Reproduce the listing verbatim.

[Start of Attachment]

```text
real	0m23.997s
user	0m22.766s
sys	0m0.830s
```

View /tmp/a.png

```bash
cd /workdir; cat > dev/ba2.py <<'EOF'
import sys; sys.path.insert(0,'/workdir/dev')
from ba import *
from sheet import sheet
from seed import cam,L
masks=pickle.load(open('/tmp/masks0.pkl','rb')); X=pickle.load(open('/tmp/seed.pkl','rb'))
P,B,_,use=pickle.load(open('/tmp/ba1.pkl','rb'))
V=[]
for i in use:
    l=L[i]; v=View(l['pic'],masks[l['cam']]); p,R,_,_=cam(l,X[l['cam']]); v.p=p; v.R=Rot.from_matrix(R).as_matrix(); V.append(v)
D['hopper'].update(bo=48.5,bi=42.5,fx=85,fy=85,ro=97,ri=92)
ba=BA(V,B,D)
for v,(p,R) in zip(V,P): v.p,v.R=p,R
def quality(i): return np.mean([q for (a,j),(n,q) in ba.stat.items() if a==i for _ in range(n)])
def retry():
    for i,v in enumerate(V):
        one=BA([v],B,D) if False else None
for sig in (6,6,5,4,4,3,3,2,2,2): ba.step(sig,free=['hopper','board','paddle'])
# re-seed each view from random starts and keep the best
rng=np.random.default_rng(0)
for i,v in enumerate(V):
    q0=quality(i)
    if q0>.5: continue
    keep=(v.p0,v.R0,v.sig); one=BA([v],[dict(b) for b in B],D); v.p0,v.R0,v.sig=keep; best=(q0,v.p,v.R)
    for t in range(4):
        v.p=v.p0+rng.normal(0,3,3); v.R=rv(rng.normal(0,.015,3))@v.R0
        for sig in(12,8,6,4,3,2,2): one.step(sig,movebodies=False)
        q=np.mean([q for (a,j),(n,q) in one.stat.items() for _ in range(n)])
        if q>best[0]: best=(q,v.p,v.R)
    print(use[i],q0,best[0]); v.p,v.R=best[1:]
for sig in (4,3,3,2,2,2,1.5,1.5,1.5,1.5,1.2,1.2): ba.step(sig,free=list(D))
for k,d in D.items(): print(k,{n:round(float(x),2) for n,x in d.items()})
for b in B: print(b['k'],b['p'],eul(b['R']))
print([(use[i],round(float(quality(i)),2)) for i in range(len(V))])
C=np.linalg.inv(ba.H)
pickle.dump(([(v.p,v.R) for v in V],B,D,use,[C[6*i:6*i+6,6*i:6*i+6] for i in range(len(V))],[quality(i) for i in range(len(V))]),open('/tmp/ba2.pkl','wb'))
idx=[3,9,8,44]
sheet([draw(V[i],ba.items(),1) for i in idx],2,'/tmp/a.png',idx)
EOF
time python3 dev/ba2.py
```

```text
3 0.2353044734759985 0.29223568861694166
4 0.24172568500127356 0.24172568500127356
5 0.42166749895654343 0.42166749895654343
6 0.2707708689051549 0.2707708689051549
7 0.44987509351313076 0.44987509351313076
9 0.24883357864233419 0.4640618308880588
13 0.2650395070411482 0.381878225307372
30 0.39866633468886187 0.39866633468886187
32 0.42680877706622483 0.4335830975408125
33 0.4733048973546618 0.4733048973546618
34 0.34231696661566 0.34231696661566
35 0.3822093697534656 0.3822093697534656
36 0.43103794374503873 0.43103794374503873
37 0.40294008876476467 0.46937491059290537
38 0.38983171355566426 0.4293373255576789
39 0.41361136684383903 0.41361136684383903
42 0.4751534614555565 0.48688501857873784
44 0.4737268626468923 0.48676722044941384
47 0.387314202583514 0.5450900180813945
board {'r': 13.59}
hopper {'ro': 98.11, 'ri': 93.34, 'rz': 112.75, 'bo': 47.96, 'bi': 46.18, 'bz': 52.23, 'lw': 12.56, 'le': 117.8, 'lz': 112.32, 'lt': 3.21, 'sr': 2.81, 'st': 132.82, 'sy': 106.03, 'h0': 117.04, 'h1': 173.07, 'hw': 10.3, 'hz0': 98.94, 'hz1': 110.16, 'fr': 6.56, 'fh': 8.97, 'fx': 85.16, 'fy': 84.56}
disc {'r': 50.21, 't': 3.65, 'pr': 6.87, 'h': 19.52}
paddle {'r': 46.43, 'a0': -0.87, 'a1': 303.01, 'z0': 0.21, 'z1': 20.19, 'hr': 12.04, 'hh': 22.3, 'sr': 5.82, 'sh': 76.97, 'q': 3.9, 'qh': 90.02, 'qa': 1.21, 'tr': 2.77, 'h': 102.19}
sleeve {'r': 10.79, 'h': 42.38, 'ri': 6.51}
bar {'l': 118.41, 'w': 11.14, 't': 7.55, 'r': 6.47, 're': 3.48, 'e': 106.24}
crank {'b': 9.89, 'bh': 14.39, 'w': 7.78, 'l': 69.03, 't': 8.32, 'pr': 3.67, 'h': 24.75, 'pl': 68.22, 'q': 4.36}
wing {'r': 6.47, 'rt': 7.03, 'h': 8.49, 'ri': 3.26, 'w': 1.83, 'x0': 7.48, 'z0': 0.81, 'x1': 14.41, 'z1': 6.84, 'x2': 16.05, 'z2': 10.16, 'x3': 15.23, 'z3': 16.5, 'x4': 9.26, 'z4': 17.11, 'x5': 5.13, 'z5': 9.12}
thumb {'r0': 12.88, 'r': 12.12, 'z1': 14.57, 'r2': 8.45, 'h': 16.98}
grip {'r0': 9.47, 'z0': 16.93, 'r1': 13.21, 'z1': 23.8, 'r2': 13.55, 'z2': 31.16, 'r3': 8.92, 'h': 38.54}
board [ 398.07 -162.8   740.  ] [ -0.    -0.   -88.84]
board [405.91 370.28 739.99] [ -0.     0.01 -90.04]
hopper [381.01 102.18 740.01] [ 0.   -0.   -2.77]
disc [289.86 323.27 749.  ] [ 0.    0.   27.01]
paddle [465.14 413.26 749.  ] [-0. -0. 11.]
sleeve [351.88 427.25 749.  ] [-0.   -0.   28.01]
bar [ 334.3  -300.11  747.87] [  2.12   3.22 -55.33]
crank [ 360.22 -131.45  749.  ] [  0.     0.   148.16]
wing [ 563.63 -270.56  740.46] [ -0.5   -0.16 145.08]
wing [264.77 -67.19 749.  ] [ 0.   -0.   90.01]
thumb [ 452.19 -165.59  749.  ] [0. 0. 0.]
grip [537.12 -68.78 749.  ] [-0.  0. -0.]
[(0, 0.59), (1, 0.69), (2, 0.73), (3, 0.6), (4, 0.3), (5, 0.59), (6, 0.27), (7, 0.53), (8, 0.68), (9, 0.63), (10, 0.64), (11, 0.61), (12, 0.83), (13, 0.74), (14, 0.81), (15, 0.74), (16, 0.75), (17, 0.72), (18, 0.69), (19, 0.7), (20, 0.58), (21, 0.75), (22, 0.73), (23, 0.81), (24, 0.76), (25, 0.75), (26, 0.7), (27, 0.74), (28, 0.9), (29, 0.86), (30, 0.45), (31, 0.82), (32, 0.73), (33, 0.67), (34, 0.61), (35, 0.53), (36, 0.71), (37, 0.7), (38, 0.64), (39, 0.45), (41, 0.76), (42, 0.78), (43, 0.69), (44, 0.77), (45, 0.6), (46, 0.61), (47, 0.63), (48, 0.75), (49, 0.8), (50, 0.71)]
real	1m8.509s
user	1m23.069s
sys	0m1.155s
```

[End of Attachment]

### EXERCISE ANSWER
```text
real	0m23.997s
user	0m22.766s
sys	0m0.830s
```

View /tmp/a.png

```bash
cd /workdir; cat > dev/ba2.py <<'EOF'
import sys; sys.path.insert(0,'/workdir/dev')
from ba import *
from sheet import sheet
from seed import cam,L
masks=pickle.load(open('/tmp/masks0.pkl','rb')); X=pickle.load(open('/tmp/seed.pkl','rb'))
P,B,_,use=pickle.load(open('/tmp/ba1.pkl','rb'))
V=[]
for i in use:
    l=L[i]; v=View(l['pic'],masks[l['cam']]); p,R,_,_=cam(l,X[l['cam']]); v.p=p; v.R=Rot.from_matrix(R).as_matrix(); V.append(v)
D['hopper'].update(bo=48.5,bi=42.5,fx=85,fy=85,ro=97,ri=92)
ba=BA(V,B,D)
for v,(p,R) in zip(V,P): v.p,v.R=p,R
def quality(i): return np.mean([q for (a,j),(n,q) in ba.stat.items() if a==i for _ in range(n)])
def retry():
    for i,v in enumerate(V):
        one=BA([v],B,D) if False else None
for sig in (6,6,5,4,4,3,3,2,2,2): ba.step(sig,free=['hopper','board','paddle'])
# re-seed each view from random starts and keep the best
rng=np.random.default_rng(0)
for i,v in enumerate(V):
    q0=quality(i)
    if q0>.5: continue
    keep=(v.p0,v.R0,v.sig); one=BA([v],[dict(b) for b in B],D); v.p0,v.R0,v.sig=keep; best=(q0,v.p,v.R)
    for t in range(4):
        v.p=v.p0+rng.normal(0,3,3); v.R=rv(rng.normal(0,.015,3))@v.R0
        for sig in(12,8,6,4,3,2,2): one.step(sig,movebodies=False)
        q=np.mean([q for (a,j),(n,q) in one.stat.items() for _ in range(n)])
        if q>best[0]: best=(q,v.p,v.R)
    print(use[i],q0,best[0]); v.p,v.R=best[1:]
for sig in (4,3,3,2,2,2,1.5,1.5,1.5,1.5,1.2,1.2): ba.step(sig,free=list(D))
for k,d in D.items(): print(k,{n:round(float(x),2) for n,x in d.items()})
for b in B: print(b['k'],b['p'],eul(b['R']))
print([(use[i],round(float(quality(i)),2)) for i in range(len(V))])
C=np.linalg.inv(ba.H)
pickle.dump(([(v.p,v.R) for v in V],B,D,use,[C[6*i:6*i+6,6*i:6*i+6] for i in range(len(V))],[quality(i) for i in range(len(V))]),open('/tmp/ba2.pkl','wb'))
idx=[3,9,8,44]
sheet([draw(V[i],ba.items(),1) for i in idx],2,'/tmp/a.png',idx)
EOF
time python3 dev/ba2.py
```

```text
3 0.2353044734759985 0.29223568861694166
4 0.24172568500127356 0.24172568500127356
5 0.42166749895654343 0.42166749895654343
6 0.2707708689051549 0.2707708689051549
7 0.44987509351313076 0.44987509351313076
9 0.24883357864233419 0.4640618308880588
13 0.2650395070411482 0.381878225307372
30 0.39866633468886187 0.39866633468886187
32 0.42680877706622483 0.4335830975408125
33 0.4733048973546618 0.4733048973546618
34 0.34231696661566 0.34231696661566
35 0.3822093697534656 0.3822093697534656
36 0.43103794374503873 0.43103794374503873
37 0.40294008876476467 0.46937491059290537
38 0.38983171355566426 0.4293373255576789
39 0.41361136684383903 0.41361136684383903
42 0.4751534614555565 0.48688501857873784
44 0.4737268626468923 0.48676722044941384
47 0.387314202583514 0.5450900180813945
board {'r': 13.59}
hopper {'ro': 98.11, 'ri': 93.34, 'rz': 112.75, 'bo': 47.96, 'bi': 46.18, 'bz': 52.23, 'lw': 12.56, 'le': 117.8, 'lz': 112.32, 'lt': 3.21, 'sr': 2.81, 'st': 132.82, 'sy': 106.03, 'h0': 117.04, 'h1': 173.07, 'hw': 10.3, 'hz0': 98.94, 'hz1': 110.16, 'fr': 6.56, 'fh': 8.97, 'fx': 85.16, 'fy': 84.56}
disc {'r': 50.21, 't': 3.65, 'pr': 6.87, 'h': 19.52}
paddle {'r': 46.43, 'a0': -0.87, 'a1': 303.01, 'z0': 0.21, 'z1': 20.19, 'hr': 12.04, 'hh': 22.3, 'sr': 5.82, 'sh': 76.97, 'q': 3.9, 'qh': 90.02, 'qa': 1.21, 'tr': 2.77, 'h': 102.19}
sleeve {'r': 10.79, 'h': 42.38, 'ri': 6.51}
bar {'l': 118.41, 'w': 11.14, 't': 7.55, 'r': 6.47, 're': 3.48, 'e': 106.24}
crank {'b': 9.89, 'bh': 14.39, 'w': 7.78, 'l': 69.03, 't': 8.32, 'pr': 3.67, 'h': 24.75, 'pl': 68.22, 'q': 4.36}
wing {'r': 6.47, 'rt': 7.03, 'h': 8.49, 'ri': 3.26, 'w': 1.83, 'x0': 7.48, 'z0': 0.81, 'x1': 14.41, 'z1': 6.84, 'x2': 16.05, 'z2': 10.16, 'x3': 15.23, 'z3': 16.5, 'x4': 9.26, 'z4': 17.11, 'x5': 5.13, 'z5': 9.12}
thumb {'r0': 12.88, 'r': 12.12, 'z1': 14.57, 'r2': 8.45, 'h': 16.98}
grip {'r0': 9.47, 'z0': 16.93, 'r1': 13.21, 'z1': 23.8, 'r2': 13.55, 'z2': 31.16, 'r3': 8.92, 'h': 38.54}
board [ 398.07 -162.8   740.  ] [ -0.    -0.   -88.84]
board [405.91 370.28 739.99] [ -0.     0.01 -90.04]
hopper [381.01 102.18 740.01] [ 0.   -0.   -2.77]
disc [289.86 323.27 749.  ] [ 0.    0.   27.01]
paddle [465.14 413.26 749.  ] [-0. -0. 11.]
sleeve [351.88 427.25 749.  ] [-0.   -0.   28.01]
bar [ 334.3  -300.11  747.87] [  2.12   3.22 -55.33]
crank [ 360.22 -131.45  749.  ] [  0.     0.   148.16]
wing [ 563.63 -270.56  740.46] [ -0.5   -0.16 145.08]
wing [264.77 -67.19 749.  ] [ 0.   -0.   90.01]
thumb [ 452.19 -165.59  749.  ] [0. 0. 0.]
grip [537.12 -68.78 749.  ] [-0.  0. -0.]
[(0, 0.59), (1, 0.69), (2, 0.73), (3, 0.6), (4, 0.3), (5, 0.59), (6, 0.27), (7, 0.53), (8, 0.68), (9, 0.63), (10, 0.64), (11, 0.61), (12, 0.83), (13, 0.74), (14, 0.81), (15, 0.74), (16, 0.75), (17, 0.72), (18, 0.69), (19, 0.7), (20, 0.58), (21, 0.75), (22, 0.73), (23, 0.81), (24, 0.76), (25, 0.75), (26, 0.7), (27, 0.74), (28, 0.9), (29, 0.86), (30, 0.45), (31, 0.82), (32, 0.73), (33, 0.67), (34, 0.61), (35, 0.53), (36, 0.71), (37, 0.7), (38, 0.64), (39, 0.45), (41, 0.76), (42, 0.78), (43, 0.69), (44, 0.77), (45, 0.6), (46, 0.61), (47, 0.63), (48, 0.75), (49, 0.8), (50, 0.71)]
real	1m8.509s
user	1m23.069s
sys	0m1.155s
```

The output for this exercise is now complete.